We didn’t test out this capability, but Citrix is a proven technology and on paper it looks like a simple way to extend the reach of your desktop workstation – or even create a dedicated server for running 3D applications in a virtualized environment. The same technology is being used in the new HPE Edgeline EL4000 Engineering Workstation (EWS), which features Radeon Pro WX 4100 GPUs
Capturing the moment
Radeon Pro GPUs include a ‘professional-grade’ screen capture and recording software tool called ReLive. The utility was originally developed to capture and stream 3D games, but it also has professional applications; users can easily create videos for presentations and tutorials. The software provides full control over resolution and quality and you can also trim videos to length. The entire desktop can be captured, as well as specific regions or windowed applications. All in all, it’s a neat little utility.
The Radeon Pro WX 8200 is an interesting proposition for workstation users. By offering a slightly cut down version of the Radeon Pro WX 9100 at an attractive sub $1,000 price point, AMD is now better able to compete with Nvidia’s Quadros when it comes to price/performance.
The WX 8200 appears to do extremely well in OpenCL renderers and DirectX 12 applications, where it even beats the considerably more expensive Nvidia Quadro P5000. It does OK in OpenGL and DirectX 11 applications, generally sitting somewhere between the P4000 and P5000, but sometimes plays second fiddle to the Quadro P4000, which is over £100 cheaper and consumes much less power. In such workflows, one can only expect Nvidia’s lead to increase with the new Quadro RTX 4000, although we don’t yet know how much this soon-to-be-released GPU will cost.
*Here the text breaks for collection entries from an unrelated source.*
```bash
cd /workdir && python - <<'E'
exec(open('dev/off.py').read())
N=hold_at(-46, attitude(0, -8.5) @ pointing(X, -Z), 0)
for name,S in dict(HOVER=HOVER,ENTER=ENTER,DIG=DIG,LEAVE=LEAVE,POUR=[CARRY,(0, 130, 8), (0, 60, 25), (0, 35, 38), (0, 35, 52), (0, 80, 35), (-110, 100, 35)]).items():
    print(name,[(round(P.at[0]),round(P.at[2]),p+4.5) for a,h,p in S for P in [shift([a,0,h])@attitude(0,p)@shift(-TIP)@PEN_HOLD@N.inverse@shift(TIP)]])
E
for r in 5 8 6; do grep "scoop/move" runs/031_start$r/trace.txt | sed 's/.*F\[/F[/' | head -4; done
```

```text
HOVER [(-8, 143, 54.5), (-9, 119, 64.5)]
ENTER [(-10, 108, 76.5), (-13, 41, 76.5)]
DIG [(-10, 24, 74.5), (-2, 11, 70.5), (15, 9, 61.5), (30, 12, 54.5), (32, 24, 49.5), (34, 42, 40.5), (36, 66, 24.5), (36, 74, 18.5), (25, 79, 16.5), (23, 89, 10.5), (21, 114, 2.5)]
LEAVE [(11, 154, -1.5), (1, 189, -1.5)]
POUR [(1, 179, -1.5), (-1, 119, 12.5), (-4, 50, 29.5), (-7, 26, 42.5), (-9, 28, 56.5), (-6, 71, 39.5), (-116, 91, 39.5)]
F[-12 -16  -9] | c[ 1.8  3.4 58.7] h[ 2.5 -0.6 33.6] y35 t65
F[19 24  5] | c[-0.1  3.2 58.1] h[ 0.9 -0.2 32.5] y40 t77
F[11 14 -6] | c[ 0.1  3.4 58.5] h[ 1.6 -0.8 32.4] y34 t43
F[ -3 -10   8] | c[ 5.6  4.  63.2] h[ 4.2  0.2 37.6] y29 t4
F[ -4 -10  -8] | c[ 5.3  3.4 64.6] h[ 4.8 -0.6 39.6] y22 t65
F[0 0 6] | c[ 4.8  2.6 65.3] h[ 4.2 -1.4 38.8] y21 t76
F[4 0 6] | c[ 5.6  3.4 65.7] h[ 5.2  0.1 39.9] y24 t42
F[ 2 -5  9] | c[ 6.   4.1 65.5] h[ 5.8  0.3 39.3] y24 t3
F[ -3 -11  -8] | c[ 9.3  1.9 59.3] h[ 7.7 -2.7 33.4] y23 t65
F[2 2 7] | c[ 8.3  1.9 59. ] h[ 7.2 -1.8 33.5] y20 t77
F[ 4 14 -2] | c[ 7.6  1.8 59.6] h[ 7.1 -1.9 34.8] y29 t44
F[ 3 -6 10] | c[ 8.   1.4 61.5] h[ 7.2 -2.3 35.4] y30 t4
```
But AMD holds a very big trump card when it comes to multi-tasking. It has done an excellent job of turning the humble ‘graphics card’ into a true multi-purpose processor, allowing users to swap seamlessly between graphics and compute tasks. Try rendering on an Nvidia GPU and then spinning a model in your 3D design tool and your experience will likely be choppy in comparison. Users can get around this with multi-GPUs, where one is dedicated to graphics and the other to compute, but that’s an expensive way to solve the problem and will mean one of your GPUs sits idle some of the time. Some renderers allow you to reduce the load on GPU, but this will extend the rendering times and you won’t be taking full advantage of the GPU, even when you’re not spinning your 3D model.
As always with pro applications, it all boils down to workflows. Nvidia might currently be the Usain Bolt of 3D graphics and the favourite in a flat race. But if you want to juggle circus balls, while powering down the back straight, our money would be on AMD.